16.2       Entire agreement.

(a)        This Contract constitutes the entire agreement between the parties and supersedes and extinguishes all previous agreements, promises, assurances, warranties, representations and understandings between them, whether written or oral, relating to its subject matter.

(b)        Each party agrees that it shall have no remedies in respect of any statement, representation, assurance or warranty (whether made innocently or negligently) that is not set out in this agreement. Each party agrees that it shall have no claim for innocent or negligent misrepresentation or negligent misstatement based on any statement in this agreement.

16.3       Variation. No variation of this Contract shall be effective unless it is in writing and signed by the parties (or their authorised representatives).

16.4       Waiver. No failure or delay by a party to exercise any right or remedy provided under the Contract or by law shall constitute a waiver of that or any other right or remedy, nor shall it prevent or restrict the further exercise of that or any other right or remedy. No single or partial exercise of such right or remedy shall prevent or restrict the further exercise of that or any other right or remedy.

16.5       Severance. If any provision or part-provision of the Contract is or becomes invalid, illegal or unenforceable, it shall be deemed modified to the minimum extent necessary to make it valid, legal and enforceable. If such modification is not possible, the relevant provision or part-provision shall be deemed deleted. Any modification to or deletion of a provision or part-provision under this clause shall not affect the validity and enforceability of the rest of the Contract.

16.6       Notices.

(a)        Any notice or other communication given to a party under or in connection with the Contract shall be in writing, addressed to that party at its registered office (if it is a company) or its principal place of business (in any other case) or such other address as that party may have specified to the other party in writing in accordance with this clause, and shall be delivered personally, sent by pre-paid first class post or other next working day delivery service, commercial courier, or email.

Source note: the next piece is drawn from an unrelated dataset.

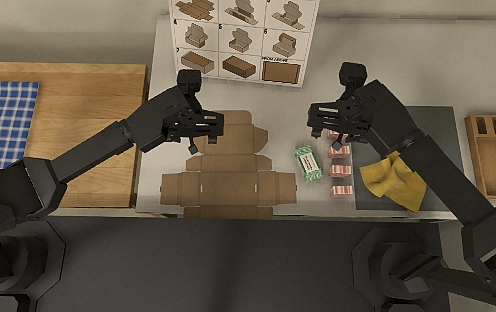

(b)        A notice or other communication shall be deemed to have been received: if delivered personally, when left at the address referred to in clause 16.6(a); if sent by pre-paid first class post or other next working day delivery service, at 9.00 am on the second Business Day after posting; if delivered by commercial courier, on the date and at the time that the courier’s delivery receipt is signed; or, if sent by email, one Business Day after transmission.

(c)        The provisions of this clause shall not apply to the service of any proceedings or other documents in any legal action.

16.7       Third party rights. No one other than a party to this Contract and their permitted assignees shall have any right to enforce any of its terms.

16.8       Governing law. The Contract, and any dispute or claim (including non-contractual disputes or claims) arising out of or in connection with it or its subject matter or formation, shall be governed by and construed in accordance with the law of England and Wales.

16.9       Jurisdiction. Each party irrevocably agrees that the courts of England and Wales shall have exclusive jurisdiction to settle any dispute or claim (including non-contractual disputes or claims) arising out of or in connection with this Contract or its subject matter or formation.